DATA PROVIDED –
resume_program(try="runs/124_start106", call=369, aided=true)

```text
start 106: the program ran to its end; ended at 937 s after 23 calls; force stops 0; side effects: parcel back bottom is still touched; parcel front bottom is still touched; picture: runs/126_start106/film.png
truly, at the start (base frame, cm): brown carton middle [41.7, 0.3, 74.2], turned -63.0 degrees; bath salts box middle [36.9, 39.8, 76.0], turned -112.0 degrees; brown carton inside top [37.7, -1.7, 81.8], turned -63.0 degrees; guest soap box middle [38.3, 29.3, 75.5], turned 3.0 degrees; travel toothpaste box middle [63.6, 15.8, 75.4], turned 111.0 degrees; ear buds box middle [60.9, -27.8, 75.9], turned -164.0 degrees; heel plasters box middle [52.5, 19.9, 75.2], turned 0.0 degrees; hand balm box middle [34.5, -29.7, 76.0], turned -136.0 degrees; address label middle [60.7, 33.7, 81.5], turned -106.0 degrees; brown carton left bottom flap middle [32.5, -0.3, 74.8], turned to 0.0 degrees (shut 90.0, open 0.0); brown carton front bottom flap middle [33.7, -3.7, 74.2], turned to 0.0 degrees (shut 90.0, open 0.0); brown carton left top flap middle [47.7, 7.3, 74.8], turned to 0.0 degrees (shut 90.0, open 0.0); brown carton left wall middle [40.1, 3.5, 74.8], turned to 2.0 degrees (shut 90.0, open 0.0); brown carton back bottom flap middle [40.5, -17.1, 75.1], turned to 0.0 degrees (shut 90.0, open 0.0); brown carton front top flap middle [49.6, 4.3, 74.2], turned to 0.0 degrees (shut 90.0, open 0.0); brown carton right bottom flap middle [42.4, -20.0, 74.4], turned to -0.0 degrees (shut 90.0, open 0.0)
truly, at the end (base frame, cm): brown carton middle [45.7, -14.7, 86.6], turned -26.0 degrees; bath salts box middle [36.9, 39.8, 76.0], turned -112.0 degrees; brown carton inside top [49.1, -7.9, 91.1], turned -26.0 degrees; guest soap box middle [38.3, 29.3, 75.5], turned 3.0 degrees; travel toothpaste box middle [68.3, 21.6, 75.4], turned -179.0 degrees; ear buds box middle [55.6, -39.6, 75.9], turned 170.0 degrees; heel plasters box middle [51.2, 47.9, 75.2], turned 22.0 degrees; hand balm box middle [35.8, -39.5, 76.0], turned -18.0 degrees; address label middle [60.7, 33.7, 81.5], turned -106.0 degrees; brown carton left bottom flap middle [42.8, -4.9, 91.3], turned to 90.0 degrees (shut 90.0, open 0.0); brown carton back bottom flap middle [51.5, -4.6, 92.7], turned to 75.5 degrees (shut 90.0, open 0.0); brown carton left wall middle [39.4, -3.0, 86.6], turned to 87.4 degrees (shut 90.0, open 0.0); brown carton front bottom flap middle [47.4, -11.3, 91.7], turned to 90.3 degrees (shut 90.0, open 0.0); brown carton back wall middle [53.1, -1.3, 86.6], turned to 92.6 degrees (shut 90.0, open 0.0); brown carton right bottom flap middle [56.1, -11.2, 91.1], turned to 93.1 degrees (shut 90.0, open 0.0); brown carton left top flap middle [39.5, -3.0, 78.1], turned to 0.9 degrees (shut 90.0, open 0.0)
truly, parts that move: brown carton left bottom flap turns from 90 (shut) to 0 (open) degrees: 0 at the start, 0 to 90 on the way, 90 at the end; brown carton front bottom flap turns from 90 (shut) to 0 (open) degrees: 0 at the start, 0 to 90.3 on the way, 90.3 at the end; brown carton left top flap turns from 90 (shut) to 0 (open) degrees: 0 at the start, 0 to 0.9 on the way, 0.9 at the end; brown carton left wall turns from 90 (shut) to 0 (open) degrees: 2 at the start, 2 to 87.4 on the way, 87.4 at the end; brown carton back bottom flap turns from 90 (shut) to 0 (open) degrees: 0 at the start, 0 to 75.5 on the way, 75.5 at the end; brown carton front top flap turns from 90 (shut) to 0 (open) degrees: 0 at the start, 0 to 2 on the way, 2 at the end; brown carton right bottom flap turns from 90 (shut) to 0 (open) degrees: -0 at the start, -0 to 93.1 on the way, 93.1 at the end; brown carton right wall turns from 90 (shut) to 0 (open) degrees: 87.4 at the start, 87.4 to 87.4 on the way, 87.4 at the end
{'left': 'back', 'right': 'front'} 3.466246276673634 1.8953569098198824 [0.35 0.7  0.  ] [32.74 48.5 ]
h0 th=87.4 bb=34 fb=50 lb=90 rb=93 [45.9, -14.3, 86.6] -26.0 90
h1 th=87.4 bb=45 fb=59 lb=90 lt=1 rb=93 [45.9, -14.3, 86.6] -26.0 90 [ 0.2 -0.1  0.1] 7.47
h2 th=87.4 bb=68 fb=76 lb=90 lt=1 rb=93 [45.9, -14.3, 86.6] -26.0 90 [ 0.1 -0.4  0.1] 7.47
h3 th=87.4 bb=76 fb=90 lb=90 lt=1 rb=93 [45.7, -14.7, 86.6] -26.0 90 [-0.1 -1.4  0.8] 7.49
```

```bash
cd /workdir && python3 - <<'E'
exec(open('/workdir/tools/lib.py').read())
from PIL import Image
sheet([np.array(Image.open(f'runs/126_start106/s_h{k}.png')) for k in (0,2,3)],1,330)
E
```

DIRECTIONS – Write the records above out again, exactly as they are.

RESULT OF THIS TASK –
resume_program(try="runs/124_start106", call=369, aided=true)

```text
start 106: the program ran to its end; ended at 937 s after 23 calls; force stops 0; side effects: parcel back bottom is still touched; parcel front bottom is still touched; picture: runs/126_start106/film.png
truly, at the start (base frame, cm): brown carton middle [41.7, 0.3, 74.2], turned -63.0 degrees; bath salts box middle [36.9, 39.8, 76.0], turned -112.0 degrees; brown carton inside top [37.7, -1.7, 81.8], turned -63.0 degrees; guest soap box middle [38.3, 29.3, 75.5], turned 3.0 degrees; travel toothpaste box middle [63.6, 15.8, 75.4], turned 111.0 degrees; ear buds box middle [60.9, -27.8, 75.9], turned -164.0 degrees; heel plasters box middle [52.5, 19.9, 75.2], turned 0.0 degrees; hand balm box middle [34.5, -29.7, 76.0], turned -136.0 degrees; address label middle [60.7, 33.7, 81.5], turned -106.0 degrees; brown carton left bottom flap middle [32.5, -0.3, 74.8], turned to 0.0 degrees (shut 90.0, open 0.0); brown carton front bottom flap middle [33.7, -3.7, 74.2], turned to 0.0 degrees (shut 90.0, open 0.0); brown carton left top flap middle [47.7, 7.3, 74.8], turned to 0.0 degrees (shut 90.0, open 0.0); brown carton left wall middle [40.1, 3.5, 74.8], turned to 2.0 degrees (shut 90.0, open 0.0); brown carton back bottom flap middle [40.5, -17.1, 75.1], turned to 0.0 degrees (shut 90.0, open 0.0); brown carton front top flap middle [49.6, 4.3, 74.2], turned to 0.0 degrees (shut 90.0, open 0.0); brown carton right bottom flap middle [42.4, -20.0, 74.4], turned to -0.0 degrees (shut 90.0, open 0.0)
truly, at the end (base frame, cm): brown carton middle [45.7, -14.7, 86.6], turned -26.0 degrees; bath salts box middle [36.9, 39.8, 76.0], turned -112.0 degrees; brown carton inside top [49.1, -7.9, 91.1], turned -26.0 degrees; guest soap box middle [38.3, 29.3, 75.5], turned 3.0 degrees; travel toothpaste box middle [68.3, 21.6, 75.4], turned -179.0 degrees; ear buds box middle [55.6, -39.6, 75.9], turned 170.0 degrees; heel plasters box middle [51.2, 47.9, 75.2], turned 22.0 degrees; hand balm box middle [35.8, -39.5, 76.0], turned -18.0 degrees; address label middle [60.7, 33.7, 81.5], turned -106.0 degrees; brown carton left bottom flap middle [42.8, -4.9, 91.3], turned to 90.0 degrees (shut 90.0, open 0.0); brown carton back bottom flap middle [51.5, -4.6, 92.7], turned to 75.5 degrees (shut 90.0, open 0.0); brown carton left wall middle [39.4, -3.0, 86.6], turned to 87.4 degrees (shut 90.0, open 0.0); brown carton front bottom flap middle [47.4, -11.3, 91.7], turned to 90.3 degrees (shut 90.0, open 0.0); brown carton back wall middle [53.1, -1.3, 86.6], turned to 92.6 degrees (shut 90.0, open 0.0); brown carton right bottom flap middle [56.1, -11.2, 91.1], turned to 93.1 degrees (shut 90.0, open 0.0); brown carton left top flap middle [39.5, -3.0, 78.1], turned to 0.9 degrees (shut 90.0, open 0.0)
truly, parts that move: brown carton left bottom flap turns from 90 (shut) to 0 (open) degrees: 0 at the start, 0 to 90 on the way, 90 at the end; brown carton front bottom flap turns from 90 (shut) to 0 (open) degrees: 0 at the start, 0 to 90.3 on the way, 90.3 at the end; brown carton left top flap turns from 90 (shut) to 0 (open) degrees: 0 at the start, 0 to 0.9 on the way, 0.9 at the end; brown carton left wall turns from 90 (shut) to 0 (open) degrees: 2 at the start, 2 to 87.4 on the way, 87.4 at the end; brown carton back bottom flap turns from 90 (shut) to 0 (open) degrees: 0 at the start, 0 to 75.5 on the way, 75.5 at the end; brown carton front top flap turns from 90 (shut) to 0 (open) degrees: 0 at the start, 0 to 2 on the way, 2 at the end; brown carton right bottom flap turns from 90 (shut) to 0 (open) degrees: -0 at the start, -0 to 93.1 on the way, 93.1 at the end; brown carton right wall turns from 90 (shut) to 0 (open) degrees: 87.4 at the start, 87.4 to 87.4 on the way, 87.4 at the end
{'left': 'back', 'right': 'front'} 3.466246276673634 1.8953569098198824 [0.35 0.7  0.  ] [32.74 48.5 ]
h0 th=87.4 bb=34 fb=50 lb=90 rb=93 [45.9, -14.3, 86.6] -26.0 90
h1 th=87.4 bb=45 fb=59 lb=90 lt=1 rb=93 [45.9, -14.3, 86.6] -26.0 90 [ 0.2 -0.1  0.1] 7.47
h2 th=87.4 bb=68 fb=76 lb=90 lt=1 rb=93 [45.9, -14.3, 86.6] -26.0 90 [ 0.1 -0.4  0.1] 7.47
h3 th=87.4 bb=76 fb=90 lb=90 lt=1 rb=93 [45.7, -14.7, 86.6] -26.0 90 [-0.1 -1.4  0.8] 7.49
```

```bash
cd /workdir && python3 - <<'E'
exec(open('/workdir/tools/lib.py').read())
from PIL import Image
sheet([np.array(Image.open(f'runs/126_start106/s_h{k}.png')) for k in (0,2,3)],1,330)
E
```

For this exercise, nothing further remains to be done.